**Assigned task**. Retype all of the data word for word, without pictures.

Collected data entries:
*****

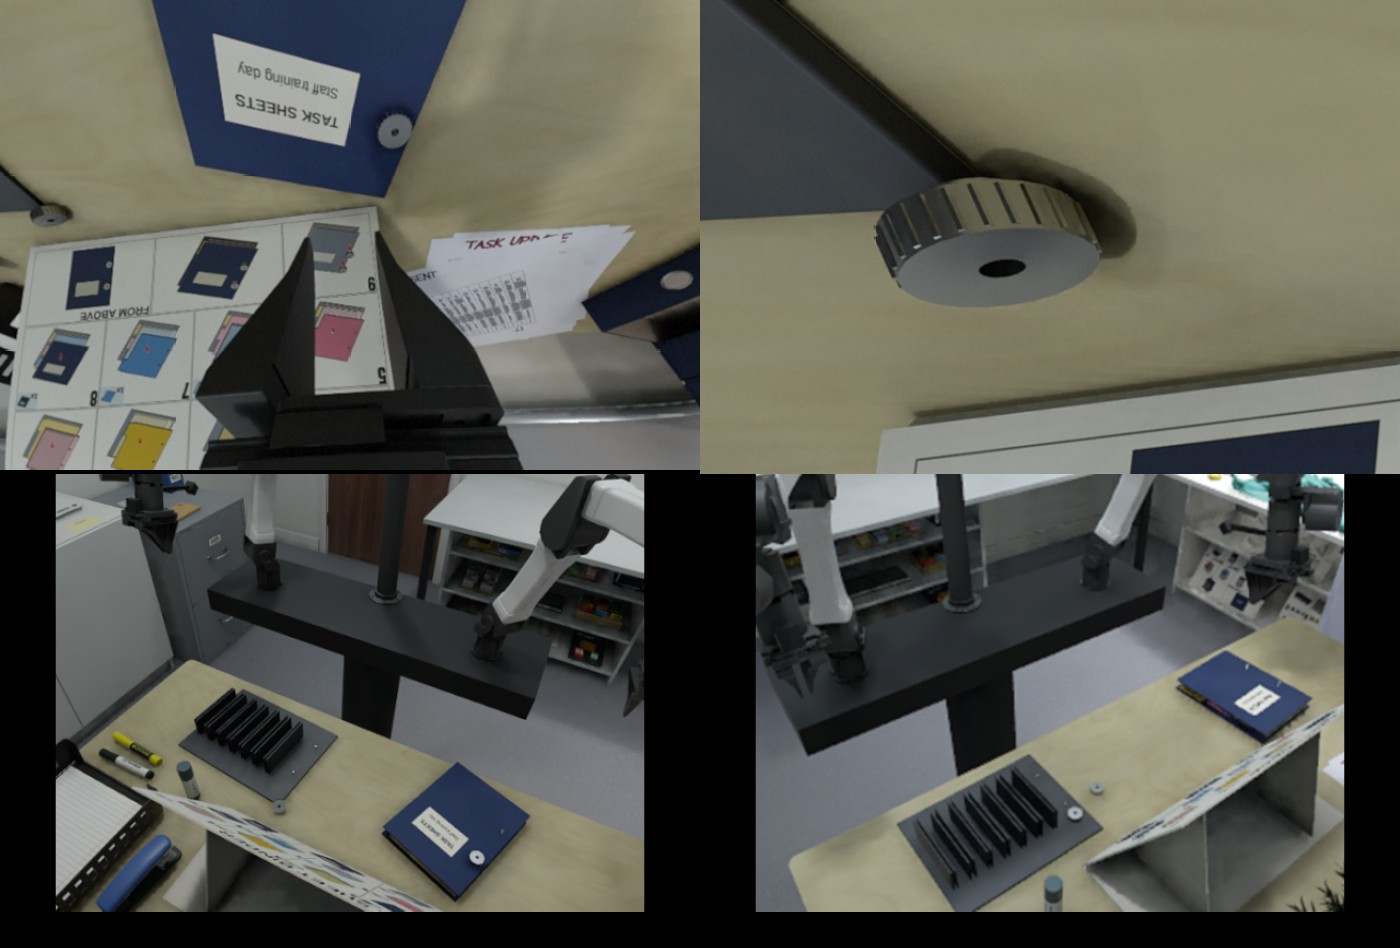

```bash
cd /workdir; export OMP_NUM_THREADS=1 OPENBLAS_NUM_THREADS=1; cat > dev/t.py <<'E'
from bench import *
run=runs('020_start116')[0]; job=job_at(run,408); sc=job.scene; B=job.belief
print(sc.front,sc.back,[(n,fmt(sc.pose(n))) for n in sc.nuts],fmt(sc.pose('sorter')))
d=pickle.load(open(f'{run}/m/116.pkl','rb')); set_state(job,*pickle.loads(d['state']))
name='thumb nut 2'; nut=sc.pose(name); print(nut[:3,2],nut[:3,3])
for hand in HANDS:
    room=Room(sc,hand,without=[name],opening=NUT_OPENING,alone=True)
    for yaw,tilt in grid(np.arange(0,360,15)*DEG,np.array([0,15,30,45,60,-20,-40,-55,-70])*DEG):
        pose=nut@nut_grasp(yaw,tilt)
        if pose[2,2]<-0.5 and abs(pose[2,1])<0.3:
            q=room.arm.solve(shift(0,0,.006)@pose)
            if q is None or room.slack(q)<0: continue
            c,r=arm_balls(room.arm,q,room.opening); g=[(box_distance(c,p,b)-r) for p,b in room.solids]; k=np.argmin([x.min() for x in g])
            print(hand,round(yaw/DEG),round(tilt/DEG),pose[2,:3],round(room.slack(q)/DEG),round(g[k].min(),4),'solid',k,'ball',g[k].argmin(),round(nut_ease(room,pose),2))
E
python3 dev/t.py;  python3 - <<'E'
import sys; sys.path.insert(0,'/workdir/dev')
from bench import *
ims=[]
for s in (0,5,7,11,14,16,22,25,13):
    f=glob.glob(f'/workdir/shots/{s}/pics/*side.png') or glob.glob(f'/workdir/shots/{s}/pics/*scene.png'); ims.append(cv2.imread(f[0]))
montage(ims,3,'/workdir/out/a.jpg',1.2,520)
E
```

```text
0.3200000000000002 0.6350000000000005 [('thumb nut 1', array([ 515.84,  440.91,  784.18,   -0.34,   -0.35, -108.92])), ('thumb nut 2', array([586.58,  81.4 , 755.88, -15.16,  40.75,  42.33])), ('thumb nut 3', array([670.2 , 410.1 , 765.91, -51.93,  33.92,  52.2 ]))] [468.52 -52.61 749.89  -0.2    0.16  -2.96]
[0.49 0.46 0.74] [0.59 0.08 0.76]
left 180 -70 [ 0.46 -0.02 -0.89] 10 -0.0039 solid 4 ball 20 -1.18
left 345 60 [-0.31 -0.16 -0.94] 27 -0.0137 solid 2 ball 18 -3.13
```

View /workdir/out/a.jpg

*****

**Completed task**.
```bash
cd /workdir; export OMP_NUM_THREADS=1 OPENBLAS_NUM_THREADS=1; cat > dev/t.py <<'E'
from bench import *
run=runs('020_start116')[0]; job=job_at(run,408); sc=job.scene; B=job.belief
print(sc.front,sc.back,[(n,fmt(sc.pose(n))) for n in sc.nuts],fmt(sc.pose('sorter')))
d=pickle.load(open(f'{run}/m/116.pkl','rb')); set_state(job,*pickle.loads(d['state']))
name='thumb nut 2'; nut=sc.pose(name); print(nut[:3,2],nut[:3,3])
for hand in HANDS:
    room=Room(sc,hand,without=[name],opening=NUT_OPENING,alone=True)
    for yaw,tilt in grid(np.arange(0,360,15)*DEG,np.array([0,15,30,45,60,-20,-40,-55,-70])*DEG):
        pose=nut@nut_grasp(yaw,tilt)
        if pose[2,2]<-0.5 and abs(pose[2,1])<0.3:
            q=room.arm.solve(shift(0,0,.006)@pose)
            if q is None or room.slack(q)<0: continue
            c,r=arm_balls(room.arm,q,room.opening); g=[(box_distance(c,p,b)-r) for p,b in room.solids]; k=np.argmin([x.min() for x in g])
            print(hand,round(yaw/DEG),round(tilt/DEG),pose[2,:3],round(room.slack(q)/DEG),round(g[k].min(),4),'solid',k,'ball',g[k].argmin(),round(nut_ease(room,pose),2))
E
python3 dev/t.py;  python3 - <<'E'
import sys; sys.path.insert(0,'/workdir/dev')
from bench import *
ims=[]
for s in (0,5,7,11,14,16,22,25,13):
    f=glob.glob(f'/workdir/shots/{s}/pics/*side.png') or glob.glob(f'/workdir/shots/{s}/pics/*scene.png'); ims.append(cv2.imread(f[0]))
montage(ims,3,'/workdir/out/a.jpg',1.2,520)
E
```

```text
0.3200000000000002 0.6350000000000005 [('thumb nut 1', array([ 515.84,  440.91,  784.18,   -0.34,   -0.35, -108.92])), ('thumb nut 2', array([586.58,  81.4 , 755.88, -15.16,  40.75,  42.33])), ('thumb nut 3', array([670.2 , 410.1 , 765.91, -51.93,  33.92,  52.2 ]))] [468.52 -52.61 749.89  -0.2    0.16  -2.96]
[0.49 0.46 0.74] [0.59 0.08 0.76]
left 180 -70 [ 0.46 -0.02 -0.89] 10 -0.0039 solid 4 ball 20 -1.18
left 345 60 [-0.31 -0.16 -0.94] 27 -0.0137 solid 2 ball 18 -3.13
```

View /workdir/out/a.jpg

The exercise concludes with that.